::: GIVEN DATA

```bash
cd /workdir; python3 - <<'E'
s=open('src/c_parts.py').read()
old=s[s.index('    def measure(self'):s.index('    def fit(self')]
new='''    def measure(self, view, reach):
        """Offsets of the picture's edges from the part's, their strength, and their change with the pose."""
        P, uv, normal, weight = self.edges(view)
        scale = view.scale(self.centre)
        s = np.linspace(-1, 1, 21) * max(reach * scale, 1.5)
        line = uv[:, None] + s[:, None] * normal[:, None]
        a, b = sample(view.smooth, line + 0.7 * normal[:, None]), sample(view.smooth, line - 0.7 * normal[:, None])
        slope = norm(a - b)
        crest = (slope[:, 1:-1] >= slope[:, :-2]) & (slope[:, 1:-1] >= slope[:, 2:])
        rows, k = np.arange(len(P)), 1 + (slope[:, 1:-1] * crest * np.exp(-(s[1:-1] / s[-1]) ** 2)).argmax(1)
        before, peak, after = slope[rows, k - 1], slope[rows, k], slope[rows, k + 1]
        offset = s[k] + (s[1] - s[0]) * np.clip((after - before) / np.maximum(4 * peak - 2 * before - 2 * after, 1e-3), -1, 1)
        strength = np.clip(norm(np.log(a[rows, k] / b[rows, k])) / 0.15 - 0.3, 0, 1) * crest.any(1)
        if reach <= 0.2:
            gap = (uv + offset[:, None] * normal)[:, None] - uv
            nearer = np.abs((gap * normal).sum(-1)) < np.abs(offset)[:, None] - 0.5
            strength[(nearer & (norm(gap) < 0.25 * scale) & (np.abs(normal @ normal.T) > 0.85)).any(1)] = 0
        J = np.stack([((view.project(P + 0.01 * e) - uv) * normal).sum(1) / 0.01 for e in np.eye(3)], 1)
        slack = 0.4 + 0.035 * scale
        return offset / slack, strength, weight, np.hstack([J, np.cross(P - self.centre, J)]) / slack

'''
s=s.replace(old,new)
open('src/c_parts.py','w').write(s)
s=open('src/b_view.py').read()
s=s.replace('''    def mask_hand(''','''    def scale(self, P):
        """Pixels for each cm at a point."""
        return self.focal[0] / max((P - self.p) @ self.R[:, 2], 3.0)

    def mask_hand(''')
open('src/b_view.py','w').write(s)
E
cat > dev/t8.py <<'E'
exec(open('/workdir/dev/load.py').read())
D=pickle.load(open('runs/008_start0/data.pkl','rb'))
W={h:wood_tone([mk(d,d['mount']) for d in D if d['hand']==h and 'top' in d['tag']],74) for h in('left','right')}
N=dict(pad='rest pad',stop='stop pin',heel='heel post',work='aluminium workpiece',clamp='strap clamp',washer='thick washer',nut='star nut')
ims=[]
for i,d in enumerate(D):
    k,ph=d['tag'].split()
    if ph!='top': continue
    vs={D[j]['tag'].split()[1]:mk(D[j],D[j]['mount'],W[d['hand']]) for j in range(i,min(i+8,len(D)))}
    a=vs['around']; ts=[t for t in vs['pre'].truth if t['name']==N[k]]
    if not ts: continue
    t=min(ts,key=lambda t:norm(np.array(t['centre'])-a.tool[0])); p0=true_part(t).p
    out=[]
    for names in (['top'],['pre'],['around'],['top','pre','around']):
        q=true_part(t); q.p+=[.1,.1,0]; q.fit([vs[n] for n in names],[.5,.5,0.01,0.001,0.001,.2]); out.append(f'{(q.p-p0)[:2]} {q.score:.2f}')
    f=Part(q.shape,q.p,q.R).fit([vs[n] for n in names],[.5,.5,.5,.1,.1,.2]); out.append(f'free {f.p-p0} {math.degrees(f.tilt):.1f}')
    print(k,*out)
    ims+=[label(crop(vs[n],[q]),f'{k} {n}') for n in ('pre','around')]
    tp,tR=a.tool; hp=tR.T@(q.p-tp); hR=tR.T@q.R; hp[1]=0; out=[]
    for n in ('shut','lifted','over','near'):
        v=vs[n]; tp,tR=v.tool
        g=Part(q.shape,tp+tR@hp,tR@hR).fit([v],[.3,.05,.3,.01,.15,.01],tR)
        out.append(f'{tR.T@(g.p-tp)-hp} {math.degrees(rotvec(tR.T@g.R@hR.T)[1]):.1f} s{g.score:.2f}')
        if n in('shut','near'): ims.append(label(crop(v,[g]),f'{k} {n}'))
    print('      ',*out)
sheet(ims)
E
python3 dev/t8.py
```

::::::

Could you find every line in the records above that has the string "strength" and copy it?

        """Offsets of the picture's edges from the part's, their strength, and their change with the pose."""
        strength = np.clip(norm(np.log(a[rows, k] / b[rows, k])) / 0.15 - 0.3, 0, 1) * crest.any(1)
            strength[(nearer & (norm(gap) < 0.25 * scale) & (np.abs(normal @ normal.T) > 0.85)).any(1)] = 0
        return offset / slack, strength, weight, np.hstack([J, np.cross(P - self.centre, J)]) / slack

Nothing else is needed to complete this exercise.